News, Culture & Society

How did Stephen Hawking live so long with ALS?

ALS has a life expectancy of about three to 10 years, but Stephen Hawking lived with the disease for more than five decades. 

Despite being confined to a wheelchair since his early 20s, that didn’t hold back the esteemed theoretical physicist, who earned comparisons to Albert Einstein and Sir Isaac Newton for his research on the cosmos. 

He lost his capacity to speak in 1985, but a voice synthesizer allowed him to continue communicating – from conversations to interviews – until his death in the early hours of Wednesday morning at home in Cambridge. 

Hawking, who wrote 15 books and starred in the Simpsons and Star Trek, was the second very high profile ALS sufferer after Lou Gehrig, the baseball player who catapulted the rare disease into the public eye. 

And yet, scientists still cannot explain what causes the disease, nor how to treat it, slow it, prevent it or cure it. 

It means Hawking was something of a medical marvel, offering hope to ALS sufferers globally who have no idea at diagnosis whether they could hope to live as long as him. 

Here, we explain what we know about his longevity.  

He died at 76 years old early Wednesday morning at his home in Cambridge

Hawking was given two years to live at 21 when he was diagnosed with ALS. He died at 76 years old early Wednesday morning at his home in Cambridge, beating the odds by 53 years


ALS is an acronym for amyotrophic lateral sclerosis.

It is also referred to as motor neurone disease, or Lou Gehrig’s Disease after the US baseball player when he was diagnosed in 1939 at just 36 years old.

The disease is a rare condition that progressively damages parts of the nervous system.

It occurs when specialist nerve cells in the brain and spinal cord called motor neurons stop working properly – known as neurodegeneration.


Life expectancy for about half of those with the condition is three years from the start of symptoms. Some people may live for up to 10 years, and in rarer circumstances even longer. 

Progressing as slowly as Hawking, however, occurs in just one percent of cases.


Hawking’s case offered clear evidence to researchers that ALS is more variable than many realize.

There are multiple forms of the disease, generally broken down into four categories:

  • ALS (weakens the upper motor neurons, the lower motor neurons, or both)
  • PMA (primarily weakens the lower motor neurons)
  • PLS (primarily weakens the upper motor neurons)
  • Progressive baldor palsy (primarily weakens the craniofacial muscles)

All of those forms have the potential to kill the patient by affecting the respiratory system (diaphragm) and muscles to swallow (which causes malnutrition and dehydration). 

However, Hawking’s diaphragm and swallowing muscles remained intact until the end of his life. 

It showed scientists that, if that is the case, the patient could live a much longer life than expected, even if they lose their capacity to move and talk. 

His case also showed that ALS sufferers can escape damage to essential parts of the brain.  


While scientists remain somewhat baffled by his long life, many posit that it could have something to do with him being diagnosed at such a young age. 

The condition can affect adults of all ages, including teenagers, although this is extremely rare.

It’s usually diagnosed in people (mainly men) over 40, but most people with the condition first develop symptoms in their 60s.

Juvenile ALS, however, progresses at a much, much slower rate than later-in-life cases. 

A lot of it, however, may be down do his genetics.
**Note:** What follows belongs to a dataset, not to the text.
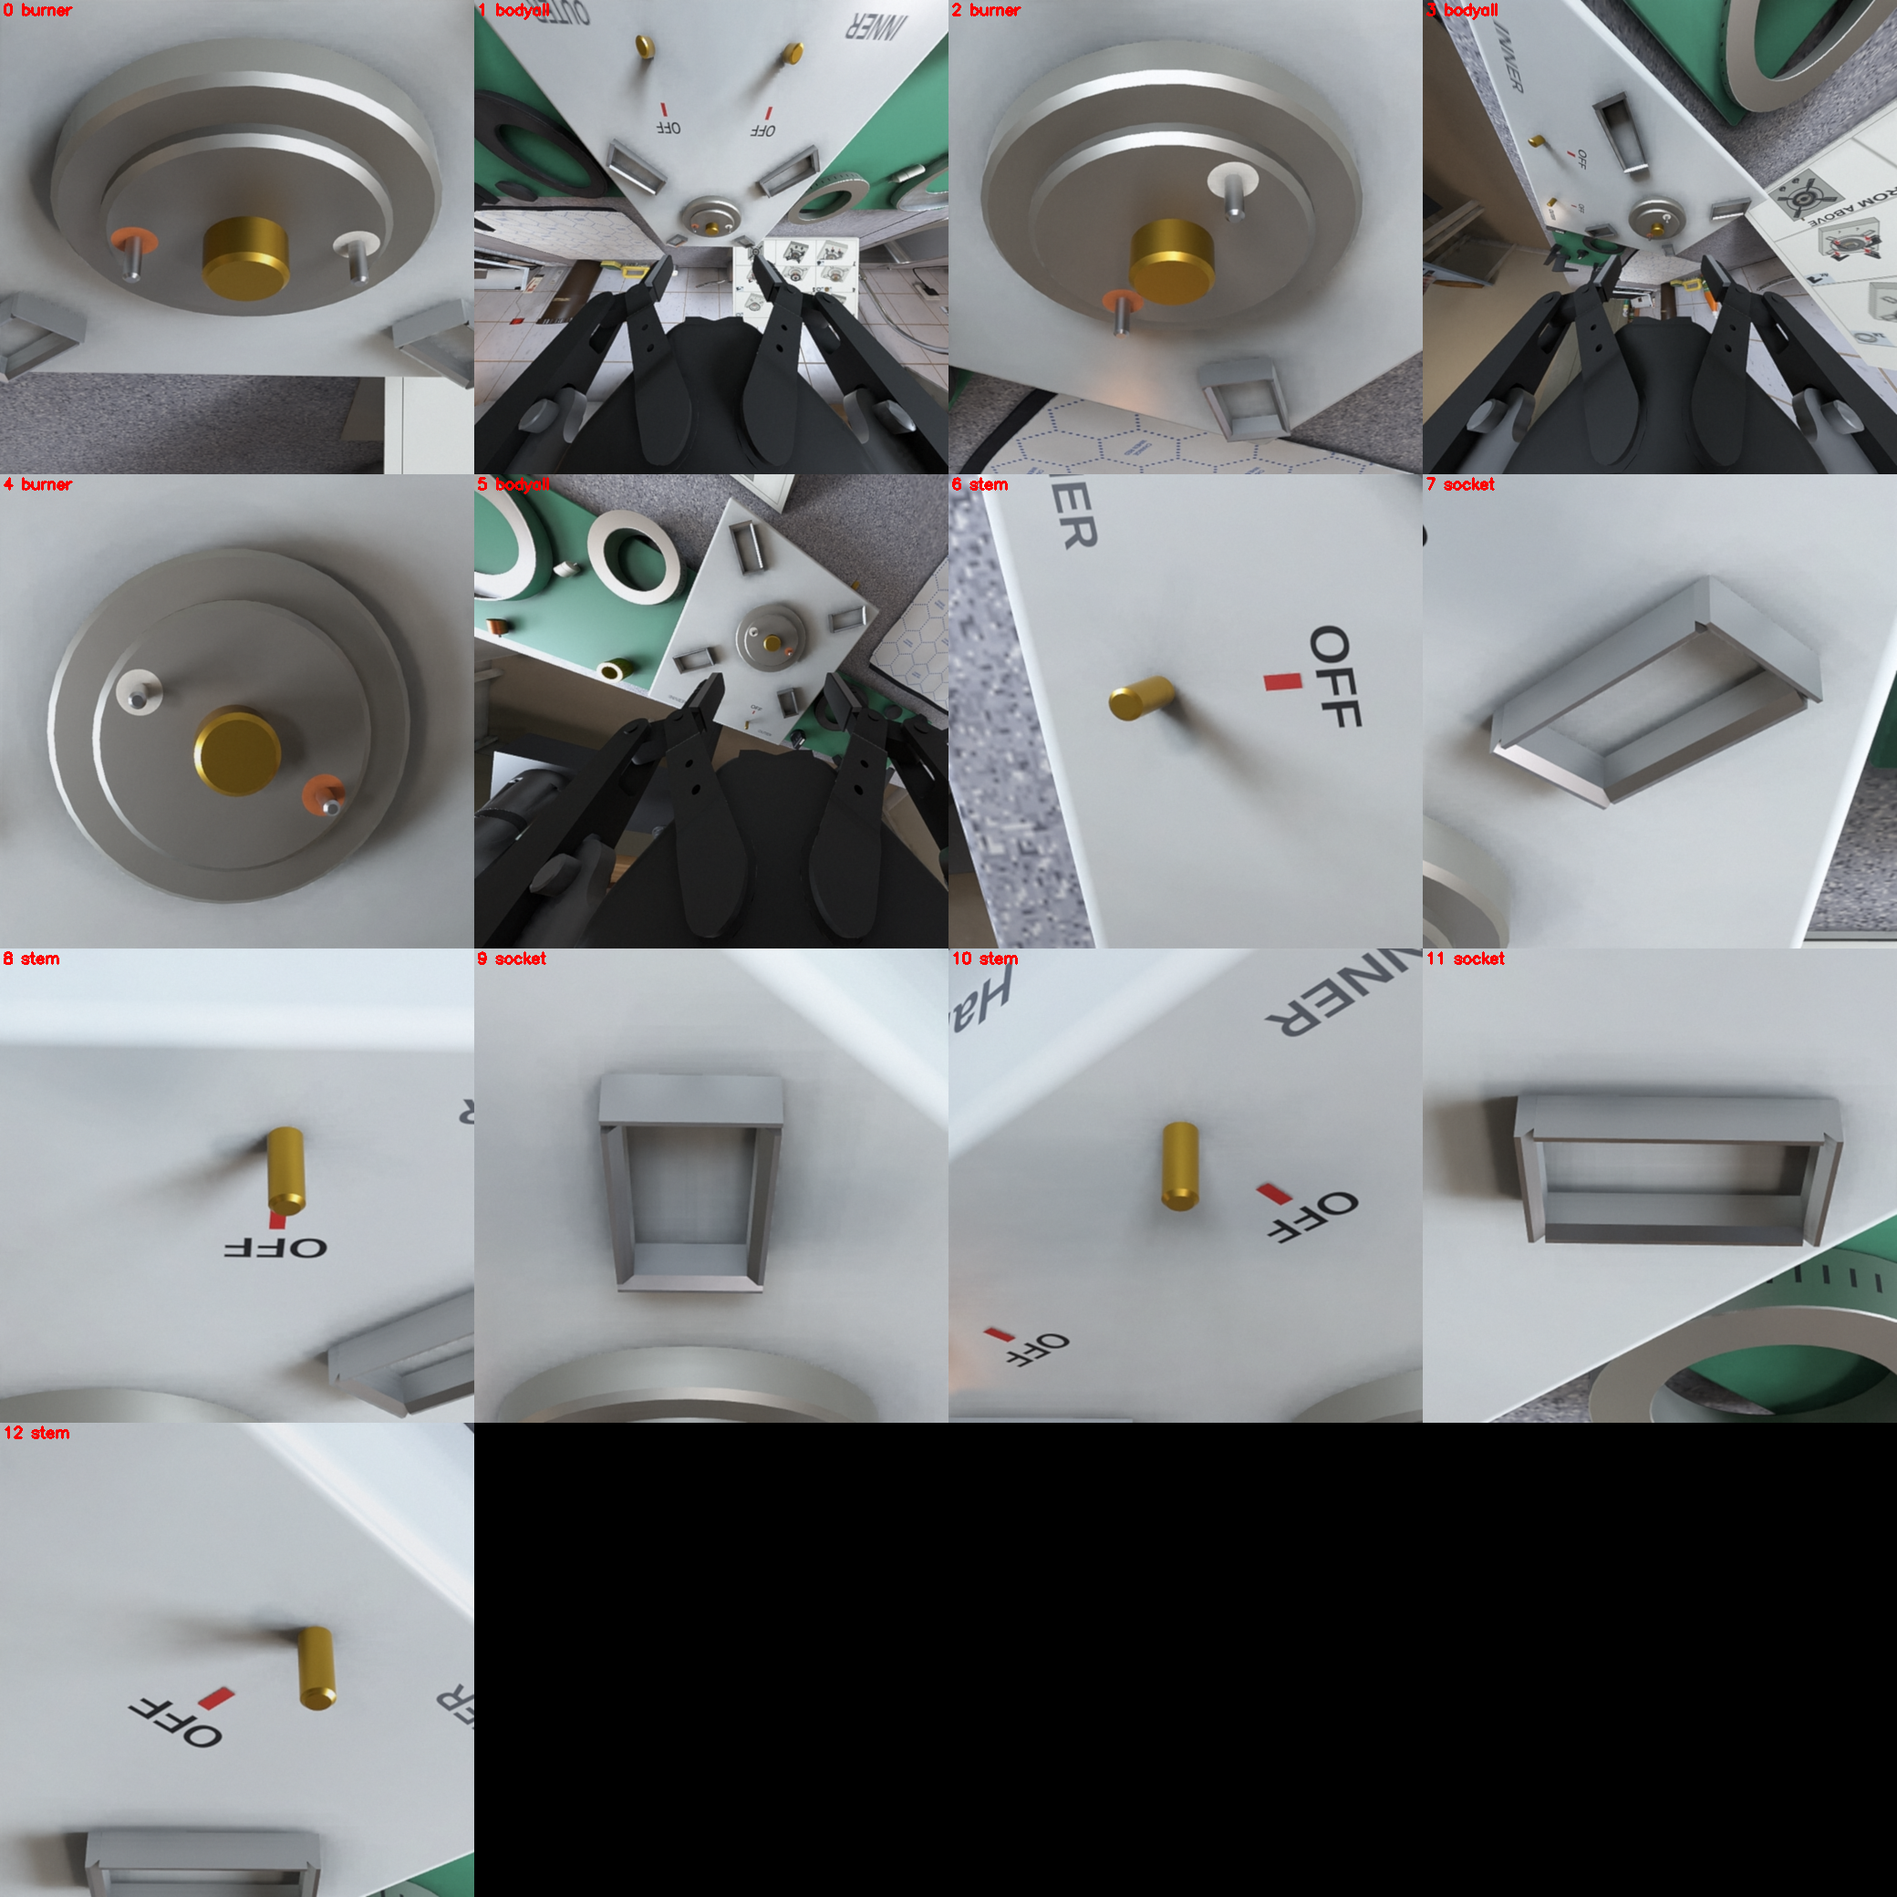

Hawking famously did not use a ventilator, unlike the vast majority of other sufferers, suggesting the disease affected him in a way unlike most others. 

Experts also believe much of his longevity may also be attributable to his high quality care.  


There’s currently no cure for motor neurone disease.

Treatment aims to make the person feel comfortable and have the best quality of life possible

It also tries to compensate for the progressive loss of bodily functions such as mobility, communication, swallowing and breathing.

The most esteemed treatment option is a drug called Radicava, approved by the FDA last year – the first drug approved for the disease in 20 years.

Radicava, the brand name for edaravone, was approved after a successful six-month clinical trial conducted in Japan.

In the trial, 137 participants were randomized to receive edaravone or placebo.

At week 24, individuals receiving edaravone declined less on a clinical assessment of daily functioning compared to those receiving a placebo.

The most common adverse reactions reported by clinical trial participants receiving edaravone were bruising and gait disturbance.

Radicava is also associated with serious risks that require immediate medical care, such as hives, swelling, or shortness of breath, and allergic reactions to sodium bisulfite, an ingredient in the drug.

Some patients take the gamble of getting stem cell therapy, transplanting a donor’s immune system into their own body. 

In some cases, the treatment has slowed or even reversed their symptoms. But in others, such as in the former NFL player Steve Gleason, it has drastically advanced the disease, since it can drive the body to attack itself.